Mais de tels désirs ne méritaient même pas d’être qualifiés d’espoirs. Il n’y avait aucune chance que cela se produise. Même si un remède avait été trouvé sur Lusitania, comment faire parvenir l’information ? Non, Lands devait accomplir sciemment ce qu’Ender Wiggin avait accompli en toute innocence. Et c’était ce qu’il ferait. Il en supporterait les conséquences. Il ferait face à ceux qui le conspueraient. Car il saurait avoir agi pour le bien de l’humanité.
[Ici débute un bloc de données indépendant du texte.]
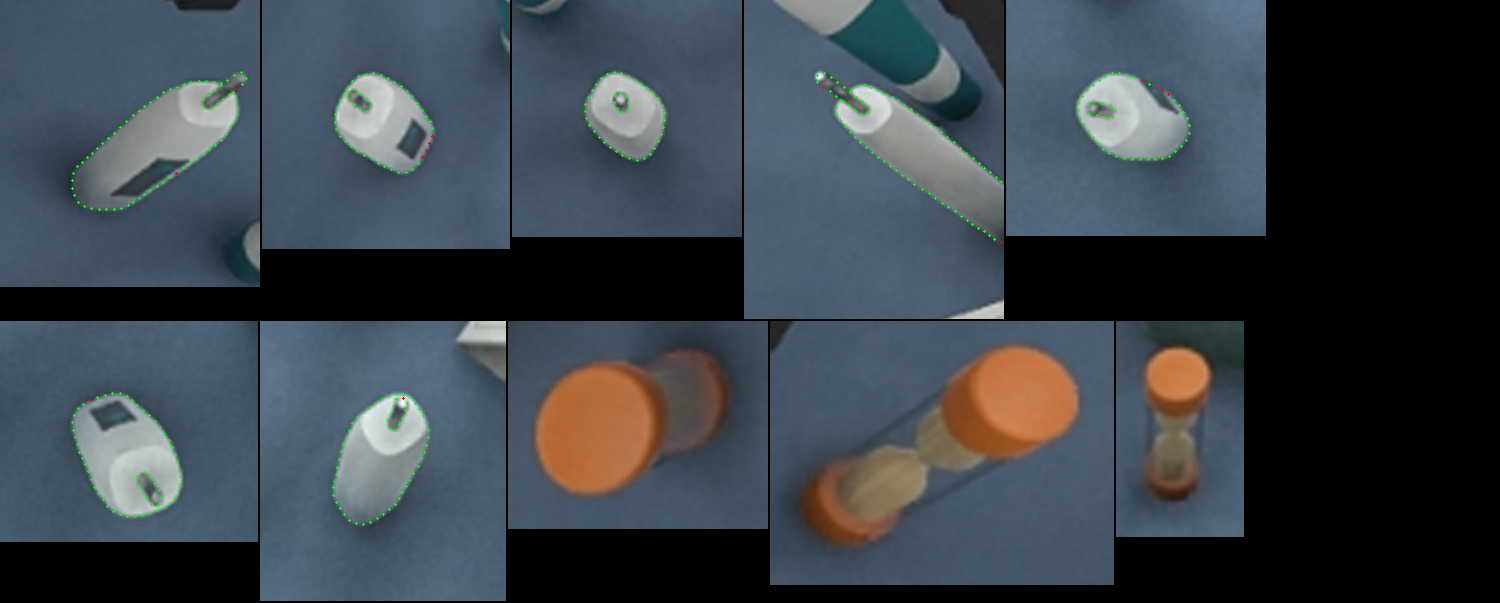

En comparaison de quoi, il importait peu qu’un individu soit honoré ou détesté à tort.
Dès que le réseau ansible fut de nouveau opérationnel, Yasujiro Tsutsumi envoya ses messages, puis se dirigea vers le neuvième étage de son immeuble, où se trouvait l’appareillage, et se mit à attendre fébrilement. Si la famille jugeait que son idée valait la peine d’être prise en considération, ils demanderaient une conférence en direct, et dans ce cas, il ne voulait pas les faire attendre. Et si jamais ils répondaient par une réprimande, il voulait être le premier à la lire. Ainsi ses subalternes et ses collègues de Vent Divin recevraient la nouvelle de sa propre bouche et non par des bruits de couloirs.
Aimaina Hikari était-il conscient de ce qu’il avait demandé à Yasujiro ? Il était au sommet de sa carrière. S’il se débrouillait bien, il voyagerait d’une planète à une autre, deviendrait l’un de ces dirigeants membres de l’élite, affranchis des limites du temps, voyageant dans le futur par un effet de dilatation temporelle du voyage stellaire. Mais si jamais l’on jugeait qu’il n’était digne que d’être un second couteau, il stagnerait, voire régresserait dans la hiérarchie de l’organisation ici, sur Vent Divin. Il ne partirait jamais et devrait constamment faire face aux regards compatissants de ceux qui le sauraient dépourvu de l’envergure nécessaire pour se hisser au-dessus d’une vie insignifiante, jusqu’à l’éternité gratifiante de la direction supérieure.
Aimaina devait vraisemblablement savoir tout cela. Mais même s’il ignorait à quel point la position de Yasujiro était fragile, en avoir connaissance ne l’aurait pas arrêté. Quelques carrières pouvaient être sacrifiées quand il s’agissait de sauver une race entière de l’extermination. Était-ce la faute d’Aimaina si ce n’était pas sa propre carrière qui était en jeu ? C’était un honneur qu’il ait choisi Yasujiro, qu’il l’ait jugé suffisamment digne de reconnaître le péril moral que courait le peuple Yamato et suffisamment courageux pour agir en conséquence, quel que soit le prix personnel à payer.
Un immense honneur – Yasujiro espérait que cela suffirait à le combler si tout devait échouer. Car il quitterait la compagnie Tsutsumi s’il devait être réprimandé. S’ils ne faisaient rien pour contrer la menace, il ne pourrait pas rester. Ni se taire. Il parlerait et condamnerait Tsutsumi comme les autres. Il ne les menacerait pas d’une telle action, car la famille avait toujours, à juste titre, méprisé les menaces. Il se contenterait de parler. Alors, pour le punir de les avoir trahis, ils feraient tout ce qui serait en leur pouvoir pour le détruire. Aucune compagnie ne voudrait le reprendre. Il ne pourrait avoir accès à aucun poste public. Il ne plaisantait pas lorsqu’il avait dit à Aimaina qu’il viendrait vivre avec lui. Une fois que les Tsutsumi avaient décidé de punir, le scélérat n’avait plus qu’à solliciter l’aide de ses amis – si toutefois il en restait qui ne craignaient pas l’ire des Tsutsumi.